Prospects of Saudi Ties to Israel Elusive as Trump Seeks $1 Trillion Bonanza
WASHINGTON (Dispatches) – When U.S. President Donald Trump lands in Riyadh on Tuesday, he will be greeted with opulent ceremonies, gilded palaces and the prospect of $1 trillion in investments. But, the raging war in Gaza has denied him one goal he has long craved: Saudi-Israel normalization.
Behind the scenes, U.S. officials are quietly pressing the Zionist regime to agree to an immediate ceasefire in Gaza - one of Saudi Arabia’s preconditions for any re-start of normalization talks, said two Persian Gulf sources close to official circles and a U.S. official.
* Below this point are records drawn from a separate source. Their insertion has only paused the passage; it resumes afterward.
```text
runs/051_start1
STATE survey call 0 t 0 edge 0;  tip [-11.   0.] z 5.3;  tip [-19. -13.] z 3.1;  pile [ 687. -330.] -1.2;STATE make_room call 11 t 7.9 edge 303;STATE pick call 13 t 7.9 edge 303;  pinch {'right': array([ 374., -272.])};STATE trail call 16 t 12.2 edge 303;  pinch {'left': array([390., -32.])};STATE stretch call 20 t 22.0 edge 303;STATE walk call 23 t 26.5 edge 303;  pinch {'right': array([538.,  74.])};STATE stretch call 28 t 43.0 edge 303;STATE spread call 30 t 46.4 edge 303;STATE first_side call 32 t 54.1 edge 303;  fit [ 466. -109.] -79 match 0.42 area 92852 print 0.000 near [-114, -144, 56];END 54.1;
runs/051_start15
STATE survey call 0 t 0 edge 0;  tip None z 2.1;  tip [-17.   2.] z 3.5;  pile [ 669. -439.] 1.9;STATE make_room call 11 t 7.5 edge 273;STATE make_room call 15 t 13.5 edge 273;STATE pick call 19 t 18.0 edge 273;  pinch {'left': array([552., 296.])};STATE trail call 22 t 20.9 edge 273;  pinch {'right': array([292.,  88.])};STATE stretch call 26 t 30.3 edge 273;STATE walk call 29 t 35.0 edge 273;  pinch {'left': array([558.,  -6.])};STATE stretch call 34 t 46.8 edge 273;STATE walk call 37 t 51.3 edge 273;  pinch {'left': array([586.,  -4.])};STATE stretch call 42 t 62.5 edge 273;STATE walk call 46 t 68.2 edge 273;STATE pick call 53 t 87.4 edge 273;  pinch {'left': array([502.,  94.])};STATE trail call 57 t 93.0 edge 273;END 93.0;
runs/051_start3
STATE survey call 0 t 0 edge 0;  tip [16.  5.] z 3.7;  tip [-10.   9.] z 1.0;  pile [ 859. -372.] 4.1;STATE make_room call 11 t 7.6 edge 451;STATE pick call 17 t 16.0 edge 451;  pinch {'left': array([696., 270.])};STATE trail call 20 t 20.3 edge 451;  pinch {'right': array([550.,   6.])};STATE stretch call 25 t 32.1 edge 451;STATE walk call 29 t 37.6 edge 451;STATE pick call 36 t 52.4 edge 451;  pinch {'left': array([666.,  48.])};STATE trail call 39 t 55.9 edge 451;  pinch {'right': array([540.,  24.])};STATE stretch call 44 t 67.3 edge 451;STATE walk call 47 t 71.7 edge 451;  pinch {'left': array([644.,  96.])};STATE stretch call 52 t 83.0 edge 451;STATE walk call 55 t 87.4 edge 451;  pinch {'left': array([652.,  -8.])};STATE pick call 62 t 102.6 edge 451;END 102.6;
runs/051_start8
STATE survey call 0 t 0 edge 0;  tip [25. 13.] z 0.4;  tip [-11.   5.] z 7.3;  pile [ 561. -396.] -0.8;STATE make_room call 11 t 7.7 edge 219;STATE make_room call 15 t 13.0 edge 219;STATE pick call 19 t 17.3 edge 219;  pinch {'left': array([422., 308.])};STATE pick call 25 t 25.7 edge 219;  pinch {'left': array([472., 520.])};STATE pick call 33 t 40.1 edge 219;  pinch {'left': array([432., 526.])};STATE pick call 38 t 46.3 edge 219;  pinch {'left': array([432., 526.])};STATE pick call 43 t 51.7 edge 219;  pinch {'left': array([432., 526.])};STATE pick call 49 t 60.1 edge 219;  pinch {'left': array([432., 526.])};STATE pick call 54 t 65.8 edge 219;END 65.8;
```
Trump’s Middle East envoy Steve Witkoff told an audience at the Zionist regime’s embassy in Washington this week that he imminently expected progress on expanding the so-called Abraham Accords, a set of deals brokered by Trump in his first term under which Arab states including the UAE, Bahrain, Sudan and Morocco normalized with the occupying regime.
“We think we will have some or a lot of announcements very, very shortly, which we hope will yield progress by next year,” Witkoff said in a video of his speech. He is expected to accompany Trump on his visit to the Middle East.
However, opposition by Zionist prime minister Benjamin Netanyahu to a permanent stop to the war or to the creation of a Palestinian state make progress on similar talks with Riyadh unlikely, two of the sources said.
Saudi Arabia does not recognize the Zionist regime as legitimate.
Establishing ties has become especially toxic for Saudi Arabia, the birthplace of Islam, since the start of the Zionist regime’s war in Gaza.
As such, the issue, central to bilateral talks in Trump’s first term, has effectively been delinked from economic and other security matters between Washington and the kingdom, according to six other sources Reuters spoke with for this story, including two Saudi and two U.S. officials. The people all asked to remain anonymous to speak about sensitive diplomatic conversations.
Saudi Arabia’s de facto ruler, Crown Prince Mohammed bin Salman, needs the Gaza war to end and a credible path to a Palestinian state “before he re-engages with the issue of normalization,” said Dennis Ross, a former U.S. negotiator.
In the meantime, Washington and Riyadh will focus Trump’s trip largely on the economic partnership and other regional matters, according to the six sources. Lucrative investments such as major deals in arms, mega-projects and artificial intelligence are in play, officials from both sides stressed.